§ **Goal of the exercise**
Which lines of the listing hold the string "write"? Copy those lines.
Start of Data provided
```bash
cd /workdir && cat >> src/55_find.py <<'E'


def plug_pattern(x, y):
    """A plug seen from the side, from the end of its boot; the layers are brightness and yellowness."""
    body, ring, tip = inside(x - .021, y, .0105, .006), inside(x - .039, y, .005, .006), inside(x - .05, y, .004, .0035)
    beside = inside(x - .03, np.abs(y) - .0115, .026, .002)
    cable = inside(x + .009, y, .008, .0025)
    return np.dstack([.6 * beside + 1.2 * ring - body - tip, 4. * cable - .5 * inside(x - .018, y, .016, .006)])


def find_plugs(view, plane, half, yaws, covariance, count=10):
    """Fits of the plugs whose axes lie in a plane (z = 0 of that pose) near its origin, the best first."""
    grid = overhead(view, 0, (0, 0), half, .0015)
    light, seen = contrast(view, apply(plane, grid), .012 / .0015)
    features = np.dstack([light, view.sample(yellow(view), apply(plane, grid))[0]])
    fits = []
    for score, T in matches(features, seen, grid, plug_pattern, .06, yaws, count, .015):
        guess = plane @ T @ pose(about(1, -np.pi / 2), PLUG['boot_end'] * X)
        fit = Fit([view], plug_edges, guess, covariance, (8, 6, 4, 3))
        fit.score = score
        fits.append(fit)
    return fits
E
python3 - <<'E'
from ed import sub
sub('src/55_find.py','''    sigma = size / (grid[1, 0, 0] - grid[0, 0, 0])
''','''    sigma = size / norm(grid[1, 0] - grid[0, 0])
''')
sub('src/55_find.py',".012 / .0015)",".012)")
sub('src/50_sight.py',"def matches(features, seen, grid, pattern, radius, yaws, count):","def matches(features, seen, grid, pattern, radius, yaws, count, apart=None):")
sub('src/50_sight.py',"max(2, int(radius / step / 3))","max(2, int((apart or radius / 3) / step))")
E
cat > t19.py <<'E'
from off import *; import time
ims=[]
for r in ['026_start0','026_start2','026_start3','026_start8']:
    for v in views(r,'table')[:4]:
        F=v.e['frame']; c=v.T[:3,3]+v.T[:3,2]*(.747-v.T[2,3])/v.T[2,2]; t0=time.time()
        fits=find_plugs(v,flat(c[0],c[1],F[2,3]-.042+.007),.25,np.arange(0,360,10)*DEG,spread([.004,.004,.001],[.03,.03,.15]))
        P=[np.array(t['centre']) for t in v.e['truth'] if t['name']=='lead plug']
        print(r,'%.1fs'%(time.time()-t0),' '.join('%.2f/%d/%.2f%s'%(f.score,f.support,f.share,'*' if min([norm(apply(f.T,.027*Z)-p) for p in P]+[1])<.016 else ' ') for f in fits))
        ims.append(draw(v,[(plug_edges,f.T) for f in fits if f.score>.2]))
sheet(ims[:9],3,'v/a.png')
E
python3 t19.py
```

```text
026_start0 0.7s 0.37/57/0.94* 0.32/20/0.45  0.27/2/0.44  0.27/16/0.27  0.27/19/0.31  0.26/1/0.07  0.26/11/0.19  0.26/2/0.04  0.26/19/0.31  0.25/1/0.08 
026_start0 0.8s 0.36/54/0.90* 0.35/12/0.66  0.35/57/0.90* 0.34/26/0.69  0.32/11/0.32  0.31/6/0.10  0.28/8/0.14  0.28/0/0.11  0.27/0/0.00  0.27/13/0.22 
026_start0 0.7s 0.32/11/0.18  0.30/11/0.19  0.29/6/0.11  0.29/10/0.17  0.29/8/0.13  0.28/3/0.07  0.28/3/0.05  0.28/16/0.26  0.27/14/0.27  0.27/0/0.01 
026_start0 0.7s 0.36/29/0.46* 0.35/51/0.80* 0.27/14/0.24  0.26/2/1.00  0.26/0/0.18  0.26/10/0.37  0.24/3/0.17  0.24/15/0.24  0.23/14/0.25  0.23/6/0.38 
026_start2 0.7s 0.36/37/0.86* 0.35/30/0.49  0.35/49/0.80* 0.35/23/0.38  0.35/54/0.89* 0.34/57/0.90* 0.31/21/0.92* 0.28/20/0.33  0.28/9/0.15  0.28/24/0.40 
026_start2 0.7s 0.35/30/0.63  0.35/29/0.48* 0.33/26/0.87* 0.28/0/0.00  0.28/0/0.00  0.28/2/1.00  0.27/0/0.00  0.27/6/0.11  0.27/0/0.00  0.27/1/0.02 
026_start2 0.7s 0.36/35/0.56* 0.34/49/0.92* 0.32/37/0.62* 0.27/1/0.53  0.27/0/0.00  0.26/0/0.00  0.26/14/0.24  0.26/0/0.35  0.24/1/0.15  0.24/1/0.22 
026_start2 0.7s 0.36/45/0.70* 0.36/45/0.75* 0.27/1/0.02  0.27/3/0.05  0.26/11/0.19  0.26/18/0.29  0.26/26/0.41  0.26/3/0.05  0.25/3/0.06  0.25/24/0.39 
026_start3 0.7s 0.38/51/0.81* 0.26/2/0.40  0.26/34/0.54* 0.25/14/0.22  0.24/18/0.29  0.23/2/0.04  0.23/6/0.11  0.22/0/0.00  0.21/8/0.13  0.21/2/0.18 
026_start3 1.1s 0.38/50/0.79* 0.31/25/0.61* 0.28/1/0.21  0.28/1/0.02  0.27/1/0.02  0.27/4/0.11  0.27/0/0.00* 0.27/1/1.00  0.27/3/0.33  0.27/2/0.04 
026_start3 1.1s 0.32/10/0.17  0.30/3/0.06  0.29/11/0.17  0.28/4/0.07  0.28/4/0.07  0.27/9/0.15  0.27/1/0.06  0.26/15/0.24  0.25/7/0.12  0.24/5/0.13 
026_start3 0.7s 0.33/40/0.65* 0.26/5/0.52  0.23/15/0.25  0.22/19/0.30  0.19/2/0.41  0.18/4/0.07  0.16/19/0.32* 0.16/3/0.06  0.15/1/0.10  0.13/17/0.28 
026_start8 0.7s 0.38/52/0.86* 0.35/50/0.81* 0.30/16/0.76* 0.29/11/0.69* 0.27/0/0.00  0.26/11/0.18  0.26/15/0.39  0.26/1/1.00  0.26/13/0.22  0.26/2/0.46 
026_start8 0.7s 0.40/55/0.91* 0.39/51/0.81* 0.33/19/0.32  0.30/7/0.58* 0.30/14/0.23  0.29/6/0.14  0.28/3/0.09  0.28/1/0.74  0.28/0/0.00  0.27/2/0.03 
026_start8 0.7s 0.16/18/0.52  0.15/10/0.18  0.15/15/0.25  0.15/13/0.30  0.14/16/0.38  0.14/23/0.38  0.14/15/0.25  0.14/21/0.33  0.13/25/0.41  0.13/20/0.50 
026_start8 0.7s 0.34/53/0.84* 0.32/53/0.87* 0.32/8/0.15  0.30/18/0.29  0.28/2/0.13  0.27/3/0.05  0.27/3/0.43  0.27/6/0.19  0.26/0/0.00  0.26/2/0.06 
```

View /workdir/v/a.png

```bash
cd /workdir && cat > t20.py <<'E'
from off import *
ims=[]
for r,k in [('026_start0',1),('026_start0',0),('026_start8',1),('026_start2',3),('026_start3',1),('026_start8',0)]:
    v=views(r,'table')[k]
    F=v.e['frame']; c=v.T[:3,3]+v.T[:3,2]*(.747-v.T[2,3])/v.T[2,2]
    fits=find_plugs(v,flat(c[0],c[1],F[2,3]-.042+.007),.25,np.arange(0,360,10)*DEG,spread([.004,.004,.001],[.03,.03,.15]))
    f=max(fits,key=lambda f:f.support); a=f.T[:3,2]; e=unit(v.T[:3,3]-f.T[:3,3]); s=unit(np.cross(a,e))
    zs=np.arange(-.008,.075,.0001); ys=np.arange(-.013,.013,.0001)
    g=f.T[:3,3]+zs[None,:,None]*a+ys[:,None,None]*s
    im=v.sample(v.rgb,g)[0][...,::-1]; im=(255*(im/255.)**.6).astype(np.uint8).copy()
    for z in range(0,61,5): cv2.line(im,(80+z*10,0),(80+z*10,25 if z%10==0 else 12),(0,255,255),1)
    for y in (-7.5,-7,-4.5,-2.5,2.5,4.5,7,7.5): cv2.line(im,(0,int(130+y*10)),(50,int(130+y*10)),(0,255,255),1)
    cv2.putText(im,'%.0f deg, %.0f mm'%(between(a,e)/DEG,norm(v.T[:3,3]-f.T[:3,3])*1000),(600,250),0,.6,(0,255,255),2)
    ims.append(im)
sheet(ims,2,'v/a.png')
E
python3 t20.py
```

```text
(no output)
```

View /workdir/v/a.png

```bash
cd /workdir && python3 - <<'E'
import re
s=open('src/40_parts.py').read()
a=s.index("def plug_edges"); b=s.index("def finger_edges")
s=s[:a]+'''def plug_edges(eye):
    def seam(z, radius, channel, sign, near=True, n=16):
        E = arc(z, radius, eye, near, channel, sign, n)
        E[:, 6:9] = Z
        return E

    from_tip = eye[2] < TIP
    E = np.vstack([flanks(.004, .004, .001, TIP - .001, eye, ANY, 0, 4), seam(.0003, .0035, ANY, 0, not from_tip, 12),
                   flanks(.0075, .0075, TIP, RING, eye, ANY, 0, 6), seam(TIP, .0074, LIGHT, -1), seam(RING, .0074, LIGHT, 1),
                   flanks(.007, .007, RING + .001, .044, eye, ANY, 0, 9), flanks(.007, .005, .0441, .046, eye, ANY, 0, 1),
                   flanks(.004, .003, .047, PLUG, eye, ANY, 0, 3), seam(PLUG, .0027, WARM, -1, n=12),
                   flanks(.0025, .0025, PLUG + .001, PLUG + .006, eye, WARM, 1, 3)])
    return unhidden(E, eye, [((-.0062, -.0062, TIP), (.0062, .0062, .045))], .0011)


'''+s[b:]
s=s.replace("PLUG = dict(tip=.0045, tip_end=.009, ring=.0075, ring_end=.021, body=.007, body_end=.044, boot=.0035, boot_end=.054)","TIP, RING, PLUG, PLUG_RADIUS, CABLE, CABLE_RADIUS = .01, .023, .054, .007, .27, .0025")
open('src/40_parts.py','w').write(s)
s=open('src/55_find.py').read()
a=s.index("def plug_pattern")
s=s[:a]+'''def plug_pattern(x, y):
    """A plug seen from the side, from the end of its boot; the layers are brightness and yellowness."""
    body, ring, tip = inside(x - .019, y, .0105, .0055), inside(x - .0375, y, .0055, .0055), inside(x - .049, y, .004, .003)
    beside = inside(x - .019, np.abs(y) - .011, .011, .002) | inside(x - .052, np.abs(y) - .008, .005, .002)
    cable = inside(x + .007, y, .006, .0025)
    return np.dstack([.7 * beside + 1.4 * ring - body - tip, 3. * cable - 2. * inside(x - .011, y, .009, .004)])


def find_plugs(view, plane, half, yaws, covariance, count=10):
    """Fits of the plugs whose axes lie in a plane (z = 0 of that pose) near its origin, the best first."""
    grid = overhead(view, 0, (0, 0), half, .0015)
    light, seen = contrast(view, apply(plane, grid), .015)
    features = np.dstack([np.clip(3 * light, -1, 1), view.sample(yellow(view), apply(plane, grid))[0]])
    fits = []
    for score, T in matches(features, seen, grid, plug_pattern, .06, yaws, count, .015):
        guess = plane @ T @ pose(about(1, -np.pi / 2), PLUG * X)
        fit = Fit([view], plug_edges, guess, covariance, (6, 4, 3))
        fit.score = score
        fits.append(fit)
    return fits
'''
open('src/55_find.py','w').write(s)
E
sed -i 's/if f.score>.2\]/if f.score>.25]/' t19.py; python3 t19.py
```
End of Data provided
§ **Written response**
open('src/40_parts.py','w').write(s)
open('src/55_find.py','w').write(s)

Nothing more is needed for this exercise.